Aircraft must operate in demanding conditions, including vibrations, high altitudes, fluctuating pressures and extreme temperatures. To ensure reliability, aerospace manufacturing is subject to strict regulations and industry standards, such as AS9100. A deep understanding of material properties — such as microstructure, strength and resistance to environmental stressors — is essential for developing aerospace components to comply with these standards.
This knowledge is not only important for compliance but also for optimising material performance. By studying how materials behave under stress, engineers can enhance durability, reduce weight and improve the overall efficiency of components.
Advanced imaging techniques such as scanning electron microscopy (SEM) and energy dispersive spectroscopy (EDS) provide detailed insights into material composition and microstructure. These techniques help identify potential changes in material properties under extreme conditions and throughout various manufacturing processes, allowing for continuous improvement in aerospace materials and performance.

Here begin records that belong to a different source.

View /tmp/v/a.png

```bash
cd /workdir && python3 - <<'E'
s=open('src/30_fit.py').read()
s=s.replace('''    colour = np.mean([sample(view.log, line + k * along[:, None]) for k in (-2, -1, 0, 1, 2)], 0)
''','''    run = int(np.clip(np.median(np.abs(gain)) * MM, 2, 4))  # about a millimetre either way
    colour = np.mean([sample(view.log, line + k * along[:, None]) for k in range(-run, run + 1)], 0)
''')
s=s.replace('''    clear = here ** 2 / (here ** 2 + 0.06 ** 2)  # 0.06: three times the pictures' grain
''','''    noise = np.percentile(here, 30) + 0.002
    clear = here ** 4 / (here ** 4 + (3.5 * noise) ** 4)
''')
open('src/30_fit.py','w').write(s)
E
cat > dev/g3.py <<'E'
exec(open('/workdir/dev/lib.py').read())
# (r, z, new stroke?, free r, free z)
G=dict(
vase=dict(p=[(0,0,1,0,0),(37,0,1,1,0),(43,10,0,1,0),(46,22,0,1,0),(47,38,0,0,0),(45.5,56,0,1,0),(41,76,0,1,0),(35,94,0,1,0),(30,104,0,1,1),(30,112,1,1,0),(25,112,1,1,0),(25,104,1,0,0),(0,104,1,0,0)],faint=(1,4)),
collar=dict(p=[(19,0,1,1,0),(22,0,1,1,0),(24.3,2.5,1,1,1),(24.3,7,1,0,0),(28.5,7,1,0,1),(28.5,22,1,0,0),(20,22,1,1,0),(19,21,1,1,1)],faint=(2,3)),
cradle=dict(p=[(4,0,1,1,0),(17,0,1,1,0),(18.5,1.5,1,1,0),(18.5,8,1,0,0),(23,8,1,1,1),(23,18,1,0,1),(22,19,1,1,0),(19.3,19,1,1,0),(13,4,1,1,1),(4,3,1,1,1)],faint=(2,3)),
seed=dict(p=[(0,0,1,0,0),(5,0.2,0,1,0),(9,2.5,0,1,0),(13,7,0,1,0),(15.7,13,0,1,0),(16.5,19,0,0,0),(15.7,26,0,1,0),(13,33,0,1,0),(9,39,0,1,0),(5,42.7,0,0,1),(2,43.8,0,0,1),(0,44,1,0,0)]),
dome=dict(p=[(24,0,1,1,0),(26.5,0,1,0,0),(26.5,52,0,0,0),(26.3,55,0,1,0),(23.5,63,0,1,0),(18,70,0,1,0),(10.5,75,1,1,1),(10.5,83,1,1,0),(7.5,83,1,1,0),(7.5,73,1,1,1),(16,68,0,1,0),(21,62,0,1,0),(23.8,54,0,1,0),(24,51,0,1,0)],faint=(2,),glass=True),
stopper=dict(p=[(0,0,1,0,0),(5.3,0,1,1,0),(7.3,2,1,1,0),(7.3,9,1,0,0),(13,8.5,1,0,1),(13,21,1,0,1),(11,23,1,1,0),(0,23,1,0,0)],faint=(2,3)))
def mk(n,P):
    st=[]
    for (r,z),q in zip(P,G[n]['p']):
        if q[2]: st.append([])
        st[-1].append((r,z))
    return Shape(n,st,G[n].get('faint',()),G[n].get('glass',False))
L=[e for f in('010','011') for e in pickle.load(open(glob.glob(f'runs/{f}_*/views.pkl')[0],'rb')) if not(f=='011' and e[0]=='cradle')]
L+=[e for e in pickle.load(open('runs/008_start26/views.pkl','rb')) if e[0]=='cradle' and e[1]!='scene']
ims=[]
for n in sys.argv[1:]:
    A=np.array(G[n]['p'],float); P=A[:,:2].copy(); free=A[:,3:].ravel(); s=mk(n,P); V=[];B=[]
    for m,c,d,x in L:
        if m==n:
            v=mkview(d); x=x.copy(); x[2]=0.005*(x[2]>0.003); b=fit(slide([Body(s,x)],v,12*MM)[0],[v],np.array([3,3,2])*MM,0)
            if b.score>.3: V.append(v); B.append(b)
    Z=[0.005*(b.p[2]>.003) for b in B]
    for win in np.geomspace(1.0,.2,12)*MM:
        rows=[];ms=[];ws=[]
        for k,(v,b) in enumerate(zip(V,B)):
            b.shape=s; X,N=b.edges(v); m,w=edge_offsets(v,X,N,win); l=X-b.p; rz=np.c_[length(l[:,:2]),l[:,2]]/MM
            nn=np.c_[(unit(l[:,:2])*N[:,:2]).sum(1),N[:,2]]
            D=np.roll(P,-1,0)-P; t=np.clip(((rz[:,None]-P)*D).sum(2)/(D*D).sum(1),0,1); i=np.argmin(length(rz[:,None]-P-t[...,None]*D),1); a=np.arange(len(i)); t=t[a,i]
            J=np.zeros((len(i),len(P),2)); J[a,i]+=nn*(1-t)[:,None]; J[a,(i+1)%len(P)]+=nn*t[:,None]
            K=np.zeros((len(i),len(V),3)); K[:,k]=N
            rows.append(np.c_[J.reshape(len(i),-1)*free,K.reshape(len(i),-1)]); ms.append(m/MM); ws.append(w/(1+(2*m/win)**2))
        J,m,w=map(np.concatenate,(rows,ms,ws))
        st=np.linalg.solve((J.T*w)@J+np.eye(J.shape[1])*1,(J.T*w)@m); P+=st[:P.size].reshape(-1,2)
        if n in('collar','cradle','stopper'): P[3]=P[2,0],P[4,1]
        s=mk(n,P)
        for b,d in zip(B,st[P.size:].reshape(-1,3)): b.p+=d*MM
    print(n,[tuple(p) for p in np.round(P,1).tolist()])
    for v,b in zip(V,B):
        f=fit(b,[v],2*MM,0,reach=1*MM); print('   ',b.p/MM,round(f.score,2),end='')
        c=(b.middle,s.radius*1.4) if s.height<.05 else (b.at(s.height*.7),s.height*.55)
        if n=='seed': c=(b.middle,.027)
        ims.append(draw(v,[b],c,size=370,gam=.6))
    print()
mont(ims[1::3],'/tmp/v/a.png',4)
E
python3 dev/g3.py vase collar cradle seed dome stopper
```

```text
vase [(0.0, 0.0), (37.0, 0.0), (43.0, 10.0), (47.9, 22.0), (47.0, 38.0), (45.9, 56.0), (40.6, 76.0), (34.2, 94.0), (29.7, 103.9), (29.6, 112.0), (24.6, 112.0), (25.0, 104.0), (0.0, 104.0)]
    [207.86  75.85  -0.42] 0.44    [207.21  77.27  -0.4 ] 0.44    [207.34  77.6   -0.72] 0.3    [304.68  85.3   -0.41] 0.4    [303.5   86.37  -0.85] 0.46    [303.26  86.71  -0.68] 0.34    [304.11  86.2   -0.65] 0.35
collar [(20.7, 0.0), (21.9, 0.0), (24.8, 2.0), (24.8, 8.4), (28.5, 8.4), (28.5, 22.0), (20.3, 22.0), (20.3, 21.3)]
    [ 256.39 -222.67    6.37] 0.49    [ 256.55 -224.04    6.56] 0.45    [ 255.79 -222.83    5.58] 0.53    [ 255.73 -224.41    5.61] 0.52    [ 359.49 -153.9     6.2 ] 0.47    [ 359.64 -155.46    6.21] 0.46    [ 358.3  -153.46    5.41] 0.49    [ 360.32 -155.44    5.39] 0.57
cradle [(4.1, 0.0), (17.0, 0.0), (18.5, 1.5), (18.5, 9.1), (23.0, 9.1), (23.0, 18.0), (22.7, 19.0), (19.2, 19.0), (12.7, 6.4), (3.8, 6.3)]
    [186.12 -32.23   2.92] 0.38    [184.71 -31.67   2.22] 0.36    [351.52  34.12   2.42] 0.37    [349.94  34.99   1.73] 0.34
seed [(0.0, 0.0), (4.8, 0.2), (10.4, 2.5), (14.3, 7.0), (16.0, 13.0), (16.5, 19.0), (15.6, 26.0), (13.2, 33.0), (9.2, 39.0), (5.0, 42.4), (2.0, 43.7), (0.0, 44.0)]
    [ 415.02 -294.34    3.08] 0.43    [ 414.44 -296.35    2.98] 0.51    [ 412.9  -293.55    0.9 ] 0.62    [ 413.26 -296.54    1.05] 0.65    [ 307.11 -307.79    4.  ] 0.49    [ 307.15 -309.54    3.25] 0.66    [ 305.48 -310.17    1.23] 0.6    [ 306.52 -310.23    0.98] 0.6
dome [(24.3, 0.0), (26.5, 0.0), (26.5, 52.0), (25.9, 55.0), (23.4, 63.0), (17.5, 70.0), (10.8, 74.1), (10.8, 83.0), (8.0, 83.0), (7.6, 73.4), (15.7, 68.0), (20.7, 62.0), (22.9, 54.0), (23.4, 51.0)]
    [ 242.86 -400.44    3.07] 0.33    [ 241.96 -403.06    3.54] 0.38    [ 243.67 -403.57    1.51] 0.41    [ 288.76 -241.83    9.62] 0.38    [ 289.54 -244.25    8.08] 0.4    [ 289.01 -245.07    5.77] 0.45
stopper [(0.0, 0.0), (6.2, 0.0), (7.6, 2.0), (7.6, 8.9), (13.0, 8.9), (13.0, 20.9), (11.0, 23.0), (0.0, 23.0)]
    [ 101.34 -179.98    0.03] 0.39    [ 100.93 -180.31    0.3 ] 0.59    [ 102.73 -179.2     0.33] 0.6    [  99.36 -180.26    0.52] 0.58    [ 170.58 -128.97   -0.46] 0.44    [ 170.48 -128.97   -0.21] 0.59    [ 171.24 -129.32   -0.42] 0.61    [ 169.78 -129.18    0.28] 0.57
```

Preparing for extreme temperatures

High temperatures pose a significant challenge in aerospace applications, particularly in aircraft engines, where materials must maintain their strength and stability under extreme heat. Nickel-based superalloys are widely used in these applications due to their exceptional mechanical properties at high temperatures, including resistance to oxidation, creep and thermal fatigue.
To ensure these alloys can endure temperatures exceeding 2,000°C, high-resolution SEM is used. SEM provides detailed visualisation of the material’s microstructure, allowing engineers to identify surface defects, grain boundaries and phase distributions. This is essential for understanding how the alloy behaves under high temperatures and stress.
EDS is also commonly used alongside SEM to map out the distribution of elements within a material. In the case of nickel-based superalloys, EDS can detect and analyse elements like nickel, chromium and aluminium, which are key to the alloy’s performance. By analysing the composition and distribution of these elements, engineers can better understand how they affect an alloy’s resistance to oxidation, creep and thermal fatigue at high temperatures. This knowledge then enables more precise material optimisation.
Particle analysis is also critical for studying the particles within superalloys, such as carbides and oxides. These particles play a significant role in the material’s properties, including its resistance to creep and corrosion. Automated particle analysis systems can categorise and quantify particles based on their size, shape and distribution. By understanding these characteristics, engineers can refine material treatments, improving the alloy’s overall durability and performance in extreme environments.
In addition to nickel-based alloys, thermal barrier coatings (TBCs) are often used to protect aerospace components from extreme heat. These coatings act as insulation, helping to safeguard components from thermal damage. Integrating SEM and EDS is invaluable for characterising TBCs, allowing engineers to observe how elements like magnesium and zirconium behave under repeated thermal cycling. This information is critical for optimising TBC formulations, ensuring they provide effective protection and extend the lifetime of components exposed to high temperatures.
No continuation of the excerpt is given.